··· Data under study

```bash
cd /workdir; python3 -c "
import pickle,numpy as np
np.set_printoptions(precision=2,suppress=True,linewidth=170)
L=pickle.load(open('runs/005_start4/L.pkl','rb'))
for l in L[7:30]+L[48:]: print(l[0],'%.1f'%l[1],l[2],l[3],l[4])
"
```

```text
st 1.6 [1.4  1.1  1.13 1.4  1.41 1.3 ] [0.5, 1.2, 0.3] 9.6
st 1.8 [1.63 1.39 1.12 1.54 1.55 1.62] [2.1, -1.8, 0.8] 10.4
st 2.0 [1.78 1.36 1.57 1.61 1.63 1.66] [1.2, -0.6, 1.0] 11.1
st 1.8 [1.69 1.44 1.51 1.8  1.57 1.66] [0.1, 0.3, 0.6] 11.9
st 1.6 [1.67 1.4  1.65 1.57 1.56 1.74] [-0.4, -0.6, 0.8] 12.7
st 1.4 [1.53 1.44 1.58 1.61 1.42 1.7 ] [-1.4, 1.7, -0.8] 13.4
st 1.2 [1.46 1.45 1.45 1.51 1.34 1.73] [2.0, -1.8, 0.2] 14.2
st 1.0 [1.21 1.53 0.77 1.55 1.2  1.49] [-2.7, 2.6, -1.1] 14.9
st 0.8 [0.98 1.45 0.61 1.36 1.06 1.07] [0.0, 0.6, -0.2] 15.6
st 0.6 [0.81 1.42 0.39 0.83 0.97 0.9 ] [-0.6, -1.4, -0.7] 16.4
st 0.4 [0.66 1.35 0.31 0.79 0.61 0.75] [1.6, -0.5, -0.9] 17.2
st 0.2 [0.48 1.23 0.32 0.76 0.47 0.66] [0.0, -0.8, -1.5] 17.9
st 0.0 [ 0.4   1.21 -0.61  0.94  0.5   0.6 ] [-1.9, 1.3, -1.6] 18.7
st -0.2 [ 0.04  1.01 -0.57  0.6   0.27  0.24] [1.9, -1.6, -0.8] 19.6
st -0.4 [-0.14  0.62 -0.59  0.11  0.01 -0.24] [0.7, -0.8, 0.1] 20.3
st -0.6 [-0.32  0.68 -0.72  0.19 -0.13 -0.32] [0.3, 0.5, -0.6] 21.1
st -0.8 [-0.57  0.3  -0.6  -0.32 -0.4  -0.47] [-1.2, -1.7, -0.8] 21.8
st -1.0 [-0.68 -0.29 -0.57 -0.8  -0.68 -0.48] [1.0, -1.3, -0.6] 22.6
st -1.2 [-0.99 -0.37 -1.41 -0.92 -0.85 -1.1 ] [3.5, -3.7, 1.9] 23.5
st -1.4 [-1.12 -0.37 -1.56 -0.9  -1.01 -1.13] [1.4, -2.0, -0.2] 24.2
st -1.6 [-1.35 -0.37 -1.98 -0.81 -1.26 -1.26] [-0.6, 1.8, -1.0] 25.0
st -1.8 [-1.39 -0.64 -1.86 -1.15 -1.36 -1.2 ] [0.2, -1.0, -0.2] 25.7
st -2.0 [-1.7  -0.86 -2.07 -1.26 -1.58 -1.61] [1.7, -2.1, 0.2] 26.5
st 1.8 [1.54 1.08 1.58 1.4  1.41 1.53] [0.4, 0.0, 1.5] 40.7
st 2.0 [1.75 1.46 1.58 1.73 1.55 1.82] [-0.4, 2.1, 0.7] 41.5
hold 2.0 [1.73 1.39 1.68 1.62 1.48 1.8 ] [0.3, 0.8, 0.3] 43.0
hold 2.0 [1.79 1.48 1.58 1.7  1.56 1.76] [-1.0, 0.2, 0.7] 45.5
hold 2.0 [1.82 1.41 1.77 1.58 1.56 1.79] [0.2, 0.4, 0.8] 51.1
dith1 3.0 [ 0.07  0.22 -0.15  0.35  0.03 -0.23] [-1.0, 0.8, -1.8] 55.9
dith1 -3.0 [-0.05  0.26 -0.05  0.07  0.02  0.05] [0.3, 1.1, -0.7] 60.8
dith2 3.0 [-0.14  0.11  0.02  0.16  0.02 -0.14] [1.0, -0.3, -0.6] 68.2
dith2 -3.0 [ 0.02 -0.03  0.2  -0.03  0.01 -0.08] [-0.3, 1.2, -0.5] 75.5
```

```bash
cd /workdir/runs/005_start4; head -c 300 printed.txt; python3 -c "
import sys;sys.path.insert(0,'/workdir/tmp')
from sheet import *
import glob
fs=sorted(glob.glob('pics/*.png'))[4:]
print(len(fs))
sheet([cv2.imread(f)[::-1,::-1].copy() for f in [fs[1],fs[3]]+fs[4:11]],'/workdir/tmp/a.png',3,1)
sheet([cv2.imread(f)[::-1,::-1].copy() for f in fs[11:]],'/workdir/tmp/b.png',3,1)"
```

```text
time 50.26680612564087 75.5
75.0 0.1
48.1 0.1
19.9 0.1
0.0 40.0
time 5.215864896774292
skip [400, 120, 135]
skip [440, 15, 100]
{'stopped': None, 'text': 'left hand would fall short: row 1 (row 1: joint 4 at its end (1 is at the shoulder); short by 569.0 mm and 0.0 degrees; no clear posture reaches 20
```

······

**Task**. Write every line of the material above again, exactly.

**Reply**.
```bash
cd /workdir; python3 -c "
import pickle,numpy as np
np.set_printoptions(precision=2,suppress=True,linewidth=170)
L=pickle.load(open('runs/005_start4/L.pkl','rb'))
for l in L[7:30]+L[48:]: print(l[0],'%.1f'%l[1],l[2],l[3],l[4])
"
```

```text
st 1.6 [1.4  1.1  1.13 1.4  1.41 1.3 ] [0.5, 1.2, 0.3] 9.6
st 1.8 [1.63 1.39 1.12 1.54 1.55 1.62] [2.1, -1.8, 0.8] 10.4
st 2.0 [1.78 1.36 1.57 1.61 1.63 1.66] [1.2, -0.6, 1.0] 11.1
st 1.8 [1.69 1.44 1.51 1.8  1.57 1.66] [0.1, 0.3, 0.6] 11.9
st 1.6 [1.67 1.4  1.65 1.57 1.56 1.74] [-0.4, -0.6, 0.8] 12.7
st 1.4 [1.53 1.44 1.58 1.61 1.42 1.7 ] [-1.4, 1.7, -0.8] 13.4
st 1.2 [1.46 1.45 1.45 1.51 1.34 1.73] [2.0, -1.8, 0.2] 14.2
st 1.0 [1.21 1.53 0.77 1.55 1.2  1.49] [-2.7, 2.6, -1.1] 14.9
st 0.8 [0.98 1.45 0.61 1.36 1.06 1.07] [0.0, 0.6, -0.2] 15.6
st 0.6 [0.81 1.42 0.39 0.83 0.97 0.9 ] [-0.6, -1.4, -0.7] 16.4
st 0.4 [0.66 1.35 0.31 0.79 0.61 0.75] [1.6, -0.5, -0.9] 17.2
st 0.2 [0.48 1.23 0.32 0.76 0.47 0.66] [0.0, -0.8, -1.5] 17.9
st 0.0 [ 0.4   1.21 -0.61  0.94  0.5   0.6 ] [-1.9, 1.3, -1.6] 18.7
st -0.2 [ 0.04  1.01 -0.57  0.6   0.27  0.24] [1.9, -1.6, -0.8] 19.6
st -0.4 [-0.14  0.62 -0.59  0.11  0.01 -0.24] [0.7, -0.8, 0.1] 20.3
st -0.6 [-0.32  0.68 -0.72  0.19 -0.13 -0.32] [0.3, 0.5, -0.6] 21.1
st -0.8 [-0.57  0.3  -0.6  -0.32 -0.4  -0.47] [-1.2, -1.7, -0.8] 21.8
st -1.0 [-0.68 -0.29 -0.57 -0.8  -0.68 -0.48] [1.0, -1.3, -0.6] 22.6
st -1.2 [-0.99 -0.37 -1.41 -0.92 -0.85 -1.1 ] [3.5, -3.7, 1.9] 23.5
st -1.4 [-1.12 -0.37 -1.56 -0.9  -1.01 -1.13] [1.4, -2.0, -0.2] 24.2
st -1.6 [-1.35 -0.37 -1.98 -0.81 -1.26 -1.26] [-0.6, 1.8, -1.0] 25.0
st -1.8 [-1.39 -0.64 -1.86 -1.15 -1.36 -1.2 ] [0.2, -1.0, -0.2] 25.7
st -2.0 [-1.7  -0.86 -2.07 -1.26 -1.58 -1.61] [1.7, -2.1, 0.2] 26.5
st 1.8 [1.54 1.08 1.58 1.4  1.41 1.53] [0.4, 0.0, 1.5] 40.7
st 2.0 [1.75 1.46 1.58 1.73 1.55 1.82] [-0.4, 2.1, 0.7] 41.5
hold 2.0 [1.73 1.39 1.68 1.62 1.48 1.8 ] [0.3, 0.8, 0.3] 43.0
hold 2.0 [1.79 1.48 1.58 1.7  1.56 1.76] [-1.0, 0.2, 0.7] 45.5
hold 2.0 [1.82 1.41 1.77 1.58 1.56 1.79] [0.2, 0.4, 0.8] 51.1
dith1 3.0 [ 0.07  0.22 -0.15  0.35  0.03 -0.23] [-1.0, 0.8, -1.8] 55.9
dith1 -3.0 [-0.05  0.26 -0.05  0.07  0.02  0.05] [0.3, 1.1, -0.7] 60.8
dith2 3.0 [-0.14  0.11  0.02  0.16  0.02 -0.14] [1.0, -0.3, -0.6] 68.2
dith2 -3.0 [ 0.02 -0.03  0.2  -0.03  0.01 -0.08] [-0.3, 1.2, -0.5] 75.5
```

```bash
cd /workdir/runs/005_start4; head -c 300 printed.txt; python3 -c "
import sys;sys.path.insert(0,'/workdir/tmp')
from sheet import *
import glob
fs=sorted(glob.glob('pics/*.png'))[4:]
print(len(fs))
sheet([cv2.imread(f)[::-1,::-1].copy() for f in [fs[1],fs[3]]+fs[4:11]],'/workdir/tmp/a.png',3,1)
sheet([cv2.imread(f)[::-1,::-1].copy() for f in fs[11:]],'/workdir/tmp/b.png',3,1)"
```

```text
time 50.26680612564087 75.5
75.0 0.1
48.1 0.1
19.9 0.1
0.0 40.0
time 5.215864896774292
skip [400, 120, 135]
skip [440, 15, 100]
{'stopped': None, 'text': 'left hand would fall short: row 1 (row 1: joint 4 at its end (1 is at the shoulder); short by 569.0 mm and 0.0 degrees; no clear posture reaches 20
```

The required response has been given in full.